“Lorsqu’une opportunité se présente, il faut la saisir à deux mains”, David O’Connor

À onze ans seulement, David O’Connor avait traversé l’Amérique du Nord à cheval d’est en ouest. Dès lors, il n’est étonnant que le cavalier américain ait triomphé à l’époque des concours complets de long format. Son épouse Karen et lui ont longtemps incarné le couple star de la discipline aux États-Unis, contribuant même ensemble à décrocher deux médailles olympiques – parmi les trois qu’il a gagnées – avec l’équipe américaine. Aujourd’hui retraité du grand sport et après une seconde carrière menée dans l’administration sportive, il emploie désormais sa précieuse expérience au profit de la formation.
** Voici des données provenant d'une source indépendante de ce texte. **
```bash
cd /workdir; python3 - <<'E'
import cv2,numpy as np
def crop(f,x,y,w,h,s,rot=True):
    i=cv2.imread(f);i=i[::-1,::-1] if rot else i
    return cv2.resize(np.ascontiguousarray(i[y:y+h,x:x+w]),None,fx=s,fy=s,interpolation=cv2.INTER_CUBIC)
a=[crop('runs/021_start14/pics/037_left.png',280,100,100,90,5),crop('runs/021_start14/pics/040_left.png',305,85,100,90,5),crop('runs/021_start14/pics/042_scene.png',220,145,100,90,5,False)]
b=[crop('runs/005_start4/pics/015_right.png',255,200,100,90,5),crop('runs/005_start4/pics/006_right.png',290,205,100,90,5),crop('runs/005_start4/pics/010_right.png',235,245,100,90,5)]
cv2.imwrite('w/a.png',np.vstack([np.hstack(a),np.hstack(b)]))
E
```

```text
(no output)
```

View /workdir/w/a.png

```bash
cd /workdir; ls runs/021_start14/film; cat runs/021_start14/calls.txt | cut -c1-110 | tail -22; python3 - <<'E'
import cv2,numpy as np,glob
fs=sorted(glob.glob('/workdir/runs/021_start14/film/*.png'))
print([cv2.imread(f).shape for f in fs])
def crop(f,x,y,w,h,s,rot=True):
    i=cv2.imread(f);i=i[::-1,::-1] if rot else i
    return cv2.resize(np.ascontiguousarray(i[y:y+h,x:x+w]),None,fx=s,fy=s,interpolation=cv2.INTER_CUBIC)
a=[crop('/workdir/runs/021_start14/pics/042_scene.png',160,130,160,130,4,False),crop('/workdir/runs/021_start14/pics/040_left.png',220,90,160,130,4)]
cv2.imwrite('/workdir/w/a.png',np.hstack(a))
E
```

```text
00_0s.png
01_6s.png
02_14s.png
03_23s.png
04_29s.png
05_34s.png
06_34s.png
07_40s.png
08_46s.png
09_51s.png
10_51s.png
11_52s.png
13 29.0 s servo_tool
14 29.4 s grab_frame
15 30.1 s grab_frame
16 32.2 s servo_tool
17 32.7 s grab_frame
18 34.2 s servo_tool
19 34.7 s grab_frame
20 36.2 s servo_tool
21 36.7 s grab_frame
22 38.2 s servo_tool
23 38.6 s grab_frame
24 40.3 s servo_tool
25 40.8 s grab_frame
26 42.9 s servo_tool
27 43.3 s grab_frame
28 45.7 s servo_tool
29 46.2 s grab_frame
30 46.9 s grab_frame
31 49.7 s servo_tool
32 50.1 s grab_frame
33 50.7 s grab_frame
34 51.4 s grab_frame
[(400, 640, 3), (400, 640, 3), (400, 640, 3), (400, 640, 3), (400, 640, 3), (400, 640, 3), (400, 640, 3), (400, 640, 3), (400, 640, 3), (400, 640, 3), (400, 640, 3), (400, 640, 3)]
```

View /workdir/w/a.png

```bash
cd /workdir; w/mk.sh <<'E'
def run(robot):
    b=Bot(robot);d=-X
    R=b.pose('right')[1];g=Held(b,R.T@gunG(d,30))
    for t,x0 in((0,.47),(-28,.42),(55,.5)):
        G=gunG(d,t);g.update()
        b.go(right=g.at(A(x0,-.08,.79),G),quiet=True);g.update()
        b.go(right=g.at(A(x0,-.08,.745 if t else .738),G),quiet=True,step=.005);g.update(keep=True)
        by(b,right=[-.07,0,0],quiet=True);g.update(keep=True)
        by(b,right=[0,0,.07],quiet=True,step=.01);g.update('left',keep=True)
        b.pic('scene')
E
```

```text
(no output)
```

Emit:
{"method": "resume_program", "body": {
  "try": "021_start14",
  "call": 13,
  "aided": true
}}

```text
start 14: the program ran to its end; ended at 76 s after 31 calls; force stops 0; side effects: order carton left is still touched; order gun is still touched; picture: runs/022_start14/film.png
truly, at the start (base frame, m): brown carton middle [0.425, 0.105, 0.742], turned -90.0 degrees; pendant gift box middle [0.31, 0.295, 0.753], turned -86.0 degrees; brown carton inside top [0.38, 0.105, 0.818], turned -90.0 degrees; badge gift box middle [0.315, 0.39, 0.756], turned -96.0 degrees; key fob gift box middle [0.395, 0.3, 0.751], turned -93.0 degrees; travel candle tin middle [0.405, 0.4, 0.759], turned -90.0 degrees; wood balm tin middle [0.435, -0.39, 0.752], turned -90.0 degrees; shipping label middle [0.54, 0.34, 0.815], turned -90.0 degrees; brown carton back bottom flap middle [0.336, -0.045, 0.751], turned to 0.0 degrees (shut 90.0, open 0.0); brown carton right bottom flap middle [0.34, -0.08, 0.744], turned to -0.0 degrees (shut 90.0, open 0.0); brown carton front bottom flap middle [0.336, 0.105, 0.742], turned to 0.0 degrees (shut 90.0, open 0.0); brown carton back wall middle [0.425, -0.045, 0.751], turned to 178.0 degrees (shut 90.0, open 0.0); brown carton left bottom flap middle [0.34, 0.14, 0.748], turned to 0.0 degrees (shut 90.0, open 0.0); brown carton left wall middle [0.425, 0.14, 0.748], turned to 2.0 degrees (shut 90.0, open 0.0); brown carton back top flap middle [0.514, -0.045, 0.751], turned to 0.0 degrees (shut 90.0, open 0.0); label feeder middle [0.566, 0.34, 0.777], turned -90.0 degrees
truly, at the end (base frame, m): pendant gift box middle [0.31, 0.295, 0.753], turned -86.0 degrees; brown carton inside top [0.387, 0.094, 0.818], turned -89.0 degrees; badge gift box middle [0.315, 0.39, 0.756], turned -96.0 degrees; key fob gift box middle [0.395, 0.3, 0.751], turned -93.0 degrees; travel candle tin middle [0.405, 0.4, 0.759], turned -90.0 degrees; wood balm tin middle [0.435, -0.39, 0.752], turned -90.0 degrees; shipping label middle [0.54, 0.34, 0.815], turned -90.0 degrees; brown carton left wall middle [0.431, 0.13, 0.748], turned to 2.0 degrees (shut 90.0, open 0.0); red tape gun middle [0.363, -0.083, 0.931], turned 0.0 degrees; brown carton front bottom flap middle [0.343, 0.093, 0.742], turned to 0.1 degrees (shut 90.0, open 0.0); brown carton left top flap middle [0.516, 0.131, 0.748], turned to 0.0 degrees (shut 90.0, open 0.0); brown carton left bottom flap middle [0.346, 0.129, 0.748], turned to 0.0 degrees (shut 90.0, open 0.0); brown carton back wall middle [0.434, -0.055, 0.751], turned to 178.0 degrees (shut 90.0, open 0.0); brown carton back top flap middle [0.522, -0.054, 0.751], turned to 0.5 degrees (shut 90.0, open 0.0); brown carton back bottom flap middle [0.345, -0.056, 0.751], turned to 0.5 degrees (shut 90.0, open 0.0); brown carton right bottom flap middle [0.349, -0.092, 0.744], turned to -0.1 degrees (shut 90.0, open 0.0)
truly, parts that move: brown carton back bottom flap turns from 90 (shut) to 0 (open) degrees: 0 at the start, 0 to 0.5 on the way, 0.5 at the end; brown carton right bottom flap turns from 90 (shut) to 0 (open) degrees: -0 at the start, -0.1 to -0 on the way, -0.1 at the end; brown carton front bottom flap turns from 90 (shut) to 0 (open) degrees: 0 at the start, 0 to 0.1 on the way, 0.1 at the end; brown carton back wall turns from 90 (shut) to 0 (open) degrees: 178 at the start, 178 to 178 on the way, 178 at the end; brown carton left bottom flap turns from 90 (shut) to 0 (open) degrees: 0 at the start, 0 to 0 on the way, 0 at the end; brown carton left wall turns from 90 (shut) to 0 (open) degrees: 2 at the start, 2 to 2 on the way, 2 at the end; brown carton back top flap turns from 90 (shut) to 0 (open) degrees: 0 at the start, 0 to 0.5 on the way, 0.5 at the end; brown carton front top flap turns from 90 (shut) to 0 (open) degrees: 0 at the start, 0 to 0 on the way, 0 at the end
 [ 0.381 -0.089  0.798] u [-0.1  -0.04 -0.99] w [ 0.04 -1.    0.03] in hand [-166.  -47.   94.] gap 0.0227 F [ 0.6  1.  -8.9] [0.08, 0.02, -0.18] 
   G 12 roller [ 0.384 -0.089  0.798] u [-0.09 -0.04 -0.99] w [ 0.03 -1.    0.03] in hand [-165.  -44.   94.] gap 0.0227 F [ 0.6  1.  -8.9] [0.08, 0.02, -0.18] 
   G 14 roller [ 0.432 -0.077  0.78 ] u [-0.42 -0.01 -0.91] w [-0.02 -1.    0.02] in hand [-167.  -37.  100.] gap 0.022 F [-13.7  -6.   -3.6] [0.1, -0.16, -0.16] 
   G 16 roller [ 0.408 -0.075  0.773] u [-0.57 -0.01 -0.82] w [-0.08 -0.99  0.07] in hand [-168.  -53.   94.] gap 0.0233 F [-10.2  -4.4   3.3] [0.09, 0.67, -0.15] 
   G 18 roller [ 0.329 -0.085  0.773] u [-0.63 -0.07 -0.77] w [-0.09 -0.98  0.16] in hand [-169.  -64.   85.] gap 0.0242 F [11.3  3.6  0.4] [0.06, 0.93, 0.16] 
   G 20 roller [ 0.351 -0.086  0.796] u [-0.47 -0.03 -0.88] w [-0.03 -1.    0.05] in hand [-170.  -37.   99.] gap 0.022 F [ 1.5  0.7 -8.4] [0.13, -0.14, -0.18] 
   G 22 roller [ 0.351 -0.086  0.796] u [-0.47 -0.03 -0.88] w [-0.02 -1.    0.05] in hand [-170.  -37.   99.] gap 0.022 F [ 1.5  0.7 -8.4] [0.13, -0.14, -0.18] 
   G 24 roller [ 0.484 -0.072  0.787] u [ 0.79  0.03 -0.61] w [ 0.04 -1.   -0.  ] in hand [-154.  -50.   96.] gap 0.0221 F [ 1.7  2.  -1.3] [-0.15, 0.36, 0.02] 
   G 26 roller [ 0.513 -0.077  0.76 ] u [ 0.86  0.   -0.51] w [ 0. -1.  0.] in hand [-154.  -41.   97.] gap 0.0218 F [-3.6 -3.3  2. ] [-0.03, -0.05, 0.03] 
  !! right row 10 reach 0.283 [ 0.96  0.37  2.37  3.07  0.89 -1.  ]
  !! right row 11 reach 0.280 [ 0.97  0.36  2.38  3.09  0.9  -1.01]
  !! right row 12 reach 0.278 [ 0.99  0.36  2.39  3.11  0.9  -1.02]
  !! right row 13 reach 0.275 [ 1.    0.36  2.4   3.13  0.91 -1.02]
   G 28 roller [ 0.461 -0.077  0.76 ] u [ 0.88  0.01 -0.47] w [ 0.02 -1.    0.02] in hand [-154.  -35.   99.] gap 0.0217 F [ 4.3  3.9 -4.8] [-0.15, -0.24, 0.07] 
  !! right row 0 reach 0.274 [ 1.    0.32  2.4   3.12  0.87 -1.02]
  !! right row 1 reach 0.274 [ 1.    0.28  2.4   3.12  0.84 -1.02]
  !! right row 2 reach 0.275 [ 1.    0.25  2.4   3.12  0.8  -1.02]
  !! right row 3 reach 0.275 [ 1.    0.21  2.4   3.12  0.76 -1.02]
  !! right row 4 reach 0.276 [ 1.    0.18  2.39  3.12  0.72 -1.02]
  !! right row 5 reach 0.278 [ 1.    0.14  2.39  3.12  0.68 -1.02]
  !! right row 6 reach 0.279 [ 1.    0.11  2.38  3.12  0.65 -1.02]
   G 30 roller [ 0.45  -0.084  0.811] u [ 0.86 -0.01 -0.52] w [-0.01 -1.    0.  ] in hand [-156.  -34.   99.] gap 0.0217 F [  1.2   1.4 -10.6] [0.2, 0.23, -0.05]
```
Sacré champion olympique à Sydney en l’an 2000, David O’Connor s’est retiré du haut niveau en 2004, avant d’officier en tant que président de la fédération équestre des États-Unis durant les huit années suivantes. Désormais, le complétiste américain occupe la majeure partie de son temps à former des jeunes chevaux, entraîner des cavaliers et construire des parcours. Une progression qu’il conçoit comme la suite logique de son évolution. “Je suis dans le milieu depuis quarante-cinq ans. Au fur et à mesure que le temps passe, les objectifs changent. Désormais, c’est en tant qu’entraîneur que je m’épanouie”, affirme l’homme de cheval de cinquante-neuf ans, qui préside le comité technique de concours complet de la Fédération équestre internationale (FEI) depuis novembre 2017, après avoir déjà été membre du bureau de 2008 à 2011. 

La passion des chevaux n’est pas une affaire si ancienne dans la famille O’Connor. “Élevée dans la banlieue de Londres, ma mère montait à cheval de temps à autre, mais elle ne s’est vraiment mise à l’équitation que lorsqu’elle est arrivée aux États-Unis. Mon père, qui travaillait dans la marine, n’avait aucune affinité particulière avec les chevaux. Mais mon frère Brian et moi fréquentions le poney-club du coin lorsque nous étions enfants et c’est ainsi que tout a commencé”, explique-t-il. Sa mère, Sally O’Connor, est devenue cavalière de dressage, juge et auteure, tandis que Brian est le commentateur de sports équestres à la voix la plus reconnaissable des États-Unis. David est quant à lui devenu l’un des cavaliers de concours complet les plus performants de la planète, très admiré pour les couples durables et fructueux qu’il a construits avec une brillante série de chevaux.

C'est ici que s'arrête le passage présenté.